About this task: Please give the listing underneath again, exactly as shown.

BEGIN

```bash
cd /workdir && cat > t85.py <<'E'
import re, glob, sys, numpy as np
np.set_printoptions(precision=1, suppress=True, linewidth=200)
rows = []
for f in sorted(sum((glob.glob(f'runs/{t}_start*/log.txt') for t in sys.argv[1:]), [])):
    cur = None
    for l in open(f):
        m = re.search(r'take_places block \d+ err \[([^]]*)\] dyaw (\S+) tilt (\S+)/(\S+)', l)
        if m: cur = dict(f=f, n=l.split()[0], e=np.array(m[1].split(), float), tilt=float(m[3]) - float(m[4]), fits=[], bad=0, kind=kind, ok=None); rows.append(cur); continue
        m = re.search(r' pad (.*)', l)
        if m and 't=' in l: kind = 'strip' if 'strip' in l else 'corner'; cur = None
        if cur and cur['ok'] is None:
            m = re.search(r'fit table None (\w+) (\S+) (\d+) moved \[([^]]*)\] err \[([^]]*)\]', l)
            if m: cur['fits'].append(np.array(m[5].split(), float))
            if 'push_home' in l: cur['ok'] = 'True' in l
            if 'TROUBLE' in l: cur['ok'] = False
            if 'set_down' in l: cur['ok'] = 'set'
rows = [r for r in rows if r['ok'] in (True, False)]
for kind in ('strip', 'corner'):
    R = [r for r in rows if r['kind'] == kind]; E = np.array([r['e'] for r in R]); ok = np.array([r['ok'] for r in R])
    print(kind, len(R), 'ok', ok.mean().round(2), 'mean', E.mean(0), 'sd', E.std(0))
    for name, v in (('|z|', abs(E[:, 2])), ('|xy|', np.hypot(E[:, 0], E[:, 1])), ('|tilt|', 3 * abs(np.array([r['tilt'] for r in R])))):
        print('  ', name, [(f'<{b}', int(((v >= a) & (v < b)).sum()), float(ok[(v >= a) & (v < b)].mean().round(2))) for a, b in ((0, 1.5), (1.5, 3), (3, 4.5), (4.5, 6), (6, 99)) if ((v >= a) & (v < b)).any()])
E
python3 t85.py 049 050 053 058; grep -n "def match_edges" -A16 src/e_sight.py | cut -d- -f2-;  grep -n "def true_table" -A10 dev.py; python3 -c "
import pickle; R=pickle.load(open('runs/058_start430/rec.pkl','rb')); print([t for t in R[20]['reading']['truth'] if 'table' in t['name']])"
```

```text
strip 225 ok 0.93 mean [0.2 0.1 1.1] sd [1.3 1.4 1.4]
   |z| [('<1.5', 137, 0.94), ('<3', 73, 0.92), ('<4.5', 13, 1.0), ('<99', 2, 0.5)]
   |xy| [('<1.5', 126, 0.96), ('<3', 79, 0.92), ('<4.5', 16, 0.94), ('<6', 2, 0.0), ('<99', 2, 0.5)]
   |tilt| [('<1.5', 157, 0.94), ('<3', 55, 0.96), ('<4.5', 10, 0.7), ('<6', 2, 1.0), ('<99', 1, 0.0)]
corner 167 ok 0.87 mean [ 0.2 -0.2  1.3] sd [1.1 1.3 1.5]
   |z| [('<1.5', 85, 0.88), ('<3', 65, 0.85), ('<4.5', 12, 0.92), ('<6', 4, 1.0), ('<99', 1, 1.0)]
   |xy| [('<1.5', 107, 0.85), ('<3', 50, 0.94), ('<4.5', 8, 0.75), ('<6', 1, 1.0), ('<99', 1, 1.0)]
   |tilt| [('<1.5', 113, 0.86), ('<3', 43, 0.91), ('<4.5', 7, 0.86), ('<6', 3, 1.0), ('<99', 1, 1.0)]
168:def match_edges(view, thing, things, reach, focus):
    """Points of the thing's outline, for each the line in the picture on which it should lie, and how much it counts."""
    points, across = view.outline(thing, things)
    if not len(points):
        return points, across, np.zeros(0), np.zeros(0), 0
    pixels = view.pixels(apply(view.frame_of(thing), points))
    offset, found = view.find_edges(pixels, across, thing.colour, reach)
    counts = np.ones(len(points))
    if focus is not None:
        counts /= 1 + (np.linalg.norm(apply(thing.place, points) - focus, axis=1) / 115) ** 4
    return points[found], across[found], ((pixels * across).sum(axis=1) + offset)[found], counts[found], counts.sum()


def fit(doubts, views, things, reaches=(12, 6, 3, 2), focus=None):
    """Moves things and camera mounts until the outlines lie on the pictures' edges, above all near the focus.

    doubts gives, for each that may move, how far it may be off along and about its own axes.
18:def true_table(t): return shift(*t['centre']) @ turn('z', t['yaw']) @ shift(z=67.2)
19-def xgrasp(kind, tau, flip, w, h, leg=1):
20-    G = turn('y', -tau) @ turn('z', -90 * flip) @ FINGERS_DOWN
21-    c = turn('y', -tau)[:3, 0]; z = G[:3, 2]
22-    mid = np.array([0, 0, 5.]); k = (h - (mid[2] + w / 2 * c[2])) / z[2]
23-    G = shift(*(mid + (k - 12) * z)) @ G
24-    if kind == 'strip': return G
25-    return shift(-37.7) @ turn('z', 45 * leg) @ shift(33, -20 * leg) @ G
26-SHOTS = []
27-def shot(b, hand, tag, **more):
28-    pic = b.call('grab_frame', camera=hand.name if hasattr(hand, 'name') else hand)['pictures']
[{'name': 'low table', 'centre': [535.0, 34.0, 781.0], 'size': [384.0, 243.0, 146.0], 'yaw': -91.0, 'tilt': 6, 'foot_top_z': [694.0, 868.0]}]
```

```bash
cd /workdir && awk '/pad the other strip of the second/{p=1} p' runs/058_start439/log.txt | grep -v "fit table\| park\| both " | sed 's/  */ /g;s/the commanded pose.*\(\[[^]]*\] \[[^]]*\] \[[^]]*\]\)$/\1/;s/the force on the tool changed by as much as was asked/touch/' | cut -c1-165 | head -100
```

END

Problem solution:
```bash
cd /workdir && cat > t85.py <<'E'
import re, glob, sys, numpy as np
np.set_printoptions(precision=1, suppress=True, linewidth=200)
rows = []
for f in sorted(sum((glob.glob(f'runs/{t}_start*/log.txt') for t in sys.argv[1:]), [])):
    cur = None
    for l in open(f):
        m = re.search(r'take_places block \d+ err \[([^]]*)\] dyaw (\S+) tilt (\S+)/(\S+)', l)
        if m: cur = dict(f=f, n=l.split()[0], e=np.array(m[1].split(), float), tilt=float(m[3]) - float(m[4]), fits=[], bad=0, kind=kind, ok=None); rows.append(cur); continue
        m = re.search(r' pad (.*)', l)
        if m and 't=' in l: kind = 'strip' if 'strip' in l else 'corner'; cur = None
        if cur and cur['ok'] is None:
            m = re.search(r'fit table None (\w+) (\S+) (\d+) moved \[([^]]*)\] err \[([^]]*)\]', l)
            if m: cur['fits'].append(np.array(m[5].split(), float))
            if 'push_home' in l: cur['ok'] = 'True' in l
            if 'TROUBLE' in l: cur['ok'] = False
            if 'set_down' in l: cur['ok'] = 'set'
rows = [r for r in rows if r['ok'] in (True, False)]
for kind in ('strip', 'corner'):
    R = [r for r in rows if r['kind'] == kind]; E = np.array([r['e'] for r in R]); ok = np.array([r['ok'] for r in R])
    print(kind, len(R), 'ok', ok.mean().round(2), 'mean', E.mean(0), 'sd', E.std(0))
    for name, v in (('|z|', abs(E[:, 2])), ('|xy|', np.hypot(E[:, 0], E[:, 1])), ('|tilt|', 3 * abs(np.array([r['tilt'] for r in R])))):
        print('  ', name, [(f'<{b}', int(((v >= a) & (v < b)).sum()), float(ok[(v >= a) & (v < b)].mean().round(2))) for a, b in ((0, 1.5), (1.5, 3), (3, 4.5), (4.5, 6), (6, 99)) if ((v >= a) & (v < b)).any()])
E
python3 t85.py 049 050 053 058; grep -n "def match_edges" -A16 src/e_sight.py | cut -d- -f2-;  grep -n "def true_table" -A10 dev.py; python3 -c "
import pickle; R=pickle.load(open('runs/058_start430/rec.pkl','rb')); print([t for t in R[20]['reading']['truth'] if 'table' in t['name']])"
```

```text
strip 225 ok 0.93 mean [0.2 0.1 1.1] sd [1.3 1.4 1.4]
   |z| [('<1.5', 137, 0.94), ('<3', 73, 0.92), ('<4.5', 13, 1.0), ('<99', 2, 0.5)]
   |xy| [('<1.5', 126, 0.96), ('<3', 79, 0.92), ('<4.5', 16, 0.94), ('<6', 2, 0.0), ('<99', 2, 0.5)]
   |tilt| [('<1.5', 157, 0.94), ('<3', 55, 0.96), ('<4.5', 10, 0.7), ('<6', 2, 1.0), ('<99', 1, 0.0)]
corner 167 ok 0.87 mean [ 0.2 -0.2  1.3] sd [1.1 1.3 1.5]
   |z| [('<1.5', 85, 0.88), ('<3', 65, 0.85), ('<4.5', 12, 0.92), ('<6', 4, 1.0), ('<99', 1, 1.0)]
   |xy| [('<1.5', 107, 0.85), ('<3', 50, 0.94), ('<4.5', 8, 0.75), ('<6', 1, 1.0), ('<99', 1, 1.0)]
   |tilt| [('<1.5', 113, 0.86), ('<3', 43, 0.91), ('<4.5', 7, 0.86), ('<6', 3, 1.0), ('<99', 1, 1.0)]
168:def match_edges(view, thing, things, reach, focus):
    """Points of the thing's outline, for each the line in the picture on which it should lie, and how much it counts."""
    points, across = view.outline(thing, things)
    if not len(points):
        return points, across, np.zeros(0), np.zeros(0), 0
    pixels = view.pixels(apply(view.frame_of(thing), points))
    offset, found = view.find_edges(pixels, across, thing.colour, reach)
    counts = np.ones(len(points))
    if focus is not None:
        counts /= 1 + (np.linalg.norm(apply(thing.place, points) - focus, axis=1) / 115) ** 4
    return points[found], across[found], ((pixels * across).sum(axis=1) + offset)[found], counts[found], counts.sum()


def fit(doubts, views, things, reaches=(12, 6, 3, 2), focus=None):
    """Moves things and camera mounts until the outlines lie on the pictures' edges, above all near the focus.

    doubts gives, for each that may move, how far it may be off along and about its own axes.
18:def true_table(t): return shift(*t['centre']) @ turn('z', t['yaw']) @ shift(z=67.2)
19-def xgrasp(kind, tau, flip, w, h, leg=1):
20-    G = turn('y', -tau) @ turn('z', -90 * flip) @ FINGERS_DOWN
21-    c = turn('y', -tau)[:3, 0]; z = G[:3, 2]
22-    mid = np.array([0, 0, 5.]); k = (h - (mid[2] + w / 2 * c[2])) / z[2]
23-    G = shift(*(mid + (k - 12) * z)) @ G
24-    if kind == 'strip': return G
25-    return shift(-37.7) @ turn('z', 45 * leg) @ shift(33, -20 * leg) @ G
26-SHOTS = []
27-def shot(b, hand, tag, **more):
28-    pic = b.call('grab_frame', camera=hand.name if hasattr(hand, 'name') else hand)['pictures']
[{'name': 'low table', 'centre': [535.0, 34.0, 781.0], 'size': [384.0, 243.0, 146.0], 'yaw': -91.0, 'tilt': 6, 'foot_top_z': [694.0, 868.0]}]
```

```bash
cd /workdir && awk '/pad the other strip of the second/{p=1} p' runs/058_start439/log.txt | grep -v "fit table\| park\| both " | sed 's/  */ /g;s/the commanded pose.*\(\[[^]]*\] \[[^]]*\] \[[^]]*\]\)$/\1/;s/the force on the tool changed by as much as was asked/touch/' | cut -c1-165 | head -100
```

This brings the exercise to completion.